The use of the concepts and methods of non-equilibrium thermodynamics will aid in understanding the stability, dynamics and control of these open thermodynamic systems and in the design and implementation of new ones. This will open doors to a better understanding of the results obtained by genomics, proteomics and any other ‘omics’ that we might invent, and will extend to true ‘systems biology’. Systems biology modeling should be more than the catalog, description and computer modeling of interactions,no matter how intricate (Giot et al., 2003). It should include the detailed spatial and temporal mapping of all components, interacting forces and corresponding fluxes acting on the system. Steven Strogatz, a well known mathematical biophysicist has expressed this idea very concisely: “Our models of complex systems will never advance beyond caricatures until we can find a way to infer local dynamics from data” (Strogatz, 2002).

The insights and understanding gained within this expanded framework will take us from the detailed study of the individual parts at the molecular and pathway level into the true meaning of systems biology, well beyond the simple notion of protein-protein interactions or even protein-nucleic acid interactions (Giot et al., 2003).

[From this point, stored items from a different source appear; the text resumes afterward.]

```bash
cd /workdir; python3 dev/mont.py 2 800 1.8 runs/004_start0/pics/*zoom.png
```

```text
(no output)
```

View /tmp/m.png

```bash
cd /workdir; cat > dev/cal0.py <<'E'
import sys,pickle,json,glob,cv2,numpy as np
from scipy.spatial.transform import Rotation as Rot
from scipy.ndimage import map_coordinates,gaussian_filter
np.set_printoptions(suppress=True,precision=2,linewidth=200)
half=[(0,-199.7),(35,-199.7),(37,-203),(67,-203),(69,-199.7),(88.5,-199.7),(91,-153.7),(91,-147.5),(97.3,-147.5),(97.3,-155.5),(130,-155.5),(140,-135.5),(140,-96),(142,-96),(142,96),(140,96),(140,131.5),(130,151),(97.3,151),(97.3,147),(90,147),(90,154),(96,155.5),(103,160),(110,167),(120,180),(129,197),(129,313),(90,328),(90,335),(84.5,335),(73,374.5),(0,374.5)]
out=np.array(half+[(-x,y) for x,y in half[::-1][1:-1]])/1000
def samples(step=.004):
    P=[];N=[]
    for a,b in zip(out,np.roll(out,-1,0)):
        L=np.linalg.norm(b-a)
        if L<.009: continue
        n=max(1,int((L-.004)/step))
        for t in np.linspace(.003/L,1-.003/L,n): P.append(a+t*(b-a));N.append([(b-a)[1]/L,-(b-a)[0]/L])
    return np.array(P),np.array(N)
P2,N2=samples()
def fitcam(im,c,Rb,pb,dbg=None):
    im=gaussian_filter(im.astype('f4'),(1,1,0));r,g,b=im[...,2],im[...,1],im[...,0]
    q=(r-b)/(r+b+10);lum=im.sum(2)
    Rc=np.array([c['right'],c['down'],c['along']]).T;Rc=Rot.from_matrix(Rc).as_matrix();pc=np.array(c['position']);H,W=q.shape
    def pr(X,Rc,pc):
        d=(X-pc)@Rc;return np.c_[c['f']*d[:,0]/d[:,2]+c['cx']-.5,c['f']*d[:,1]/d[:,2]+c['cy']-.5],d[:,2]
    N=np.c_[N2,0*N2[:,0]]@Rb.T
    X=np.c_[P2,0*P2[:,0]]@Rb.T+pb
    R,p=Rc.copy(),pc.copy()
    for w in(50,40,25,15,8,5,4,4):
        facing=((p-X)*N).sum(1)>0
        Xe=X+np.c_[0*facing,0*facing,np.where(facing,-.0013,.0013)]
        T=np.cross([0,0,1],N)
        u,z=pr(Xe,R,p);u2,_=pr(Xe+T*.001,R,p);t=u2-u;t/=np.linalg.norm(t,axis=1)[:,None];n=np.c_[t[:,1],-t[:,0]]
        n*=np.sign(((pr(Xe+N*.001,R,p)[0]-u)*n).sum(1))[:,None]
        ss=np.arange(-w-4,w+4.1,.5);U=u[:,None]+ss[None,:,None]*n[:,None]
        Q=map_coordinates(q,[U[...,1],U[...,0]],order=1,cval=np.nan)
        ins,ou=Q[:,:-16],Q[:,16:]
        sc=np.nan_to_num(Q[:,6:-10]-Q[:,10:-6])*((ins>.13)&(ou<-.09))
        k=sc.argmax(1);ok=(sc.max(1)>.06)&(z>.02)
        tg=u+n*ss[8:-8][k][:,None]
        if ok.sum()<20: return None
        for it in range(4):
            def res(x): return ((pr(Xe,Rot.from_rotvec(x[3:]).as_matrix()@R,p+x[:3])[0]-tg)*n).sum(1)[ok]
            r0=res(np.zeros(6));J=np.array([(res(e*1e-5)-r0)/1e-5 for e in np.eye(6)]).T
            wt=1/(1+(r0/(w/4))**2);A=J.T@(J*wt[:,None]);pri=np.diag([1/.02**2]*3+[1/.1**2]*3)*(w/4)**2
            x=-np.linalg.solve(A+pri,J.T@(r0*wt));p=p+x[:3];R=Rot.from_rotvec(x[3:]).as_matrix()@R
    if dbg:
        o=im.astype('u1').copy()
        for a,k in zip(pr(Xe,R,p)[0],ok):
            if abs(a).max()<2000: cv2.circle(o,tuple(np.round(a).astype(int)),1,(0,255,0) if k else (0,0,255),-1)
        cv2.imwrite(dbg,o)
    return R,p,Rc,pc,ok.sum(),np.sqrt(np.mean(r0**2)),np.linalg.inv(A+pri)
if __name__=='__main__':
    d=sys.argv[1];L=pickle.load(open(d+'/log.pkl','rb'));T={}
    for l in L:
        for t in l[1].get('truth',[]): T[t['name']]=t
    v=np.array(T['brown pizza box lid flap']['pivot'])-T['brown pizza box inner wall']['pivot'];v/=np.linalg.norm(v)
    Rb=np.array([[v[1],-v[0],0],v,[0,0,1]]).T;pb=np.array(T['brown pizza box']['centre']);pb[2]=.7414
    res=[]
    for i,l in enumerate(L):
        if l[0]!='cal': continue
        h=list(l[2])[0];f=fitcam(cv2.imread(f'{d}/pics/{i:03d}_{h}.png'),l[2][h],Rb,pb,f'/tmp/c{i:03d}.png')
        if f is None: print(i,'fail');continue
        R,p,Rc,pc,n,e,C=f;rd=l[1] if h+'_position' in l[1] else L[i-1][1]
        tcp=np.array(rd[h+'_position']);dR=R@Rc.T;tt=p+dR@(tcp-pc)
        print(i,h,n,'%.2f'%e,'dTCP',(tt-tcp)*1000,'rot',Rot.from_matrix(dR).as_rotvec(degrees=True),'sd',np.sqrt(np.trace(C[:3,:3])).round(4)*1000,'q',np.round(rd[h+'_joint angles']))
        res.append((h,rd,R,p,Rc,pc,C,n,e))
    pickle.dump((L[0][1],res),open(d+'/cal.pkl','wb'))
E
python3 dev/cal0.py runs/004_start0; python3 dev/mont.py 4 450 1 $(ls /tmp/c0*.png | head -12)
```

It is conceivable that by expanding our vision of structural biology to include stable, fully integrated dissipative structures, we could open the door to understanding the deregulation existing in the multitude of pathologies associated with cancer, immune disorders, depression and others complex diseases for which our knowledge is still rather limited.

Cele Abad-Zapatero

References: Abad-Zapatero, C. (2007) Acta Cryst. D63, 660-664; Dauter, Z. (2006) Acta Cryst. D62, 1-11. Giot, L., Bader, J., Brouwer, C., Chaudhuri, A., Kuang, B., Li, Y. et al. (2003) Science 302, 1727-1736. Harrison, S. (2004) Nat. Struct. Biol. 11, 12-15. Kornberg, A. (2004) Nat. Struct. Biol. 11, 493-497. Stevens, R. (2004) Nat. Struct. Biol. 11, 293-295. Strogatz, S. Fermi’s “Little Discovery” and the Future of Chaos and Complexity Theory. In The Next Fifty Years. Science in the First Half of the Twenty-First Century. p. 121. Edited by John Brockman. Vintage Books. A Division of Random House Inc. New York. 2002.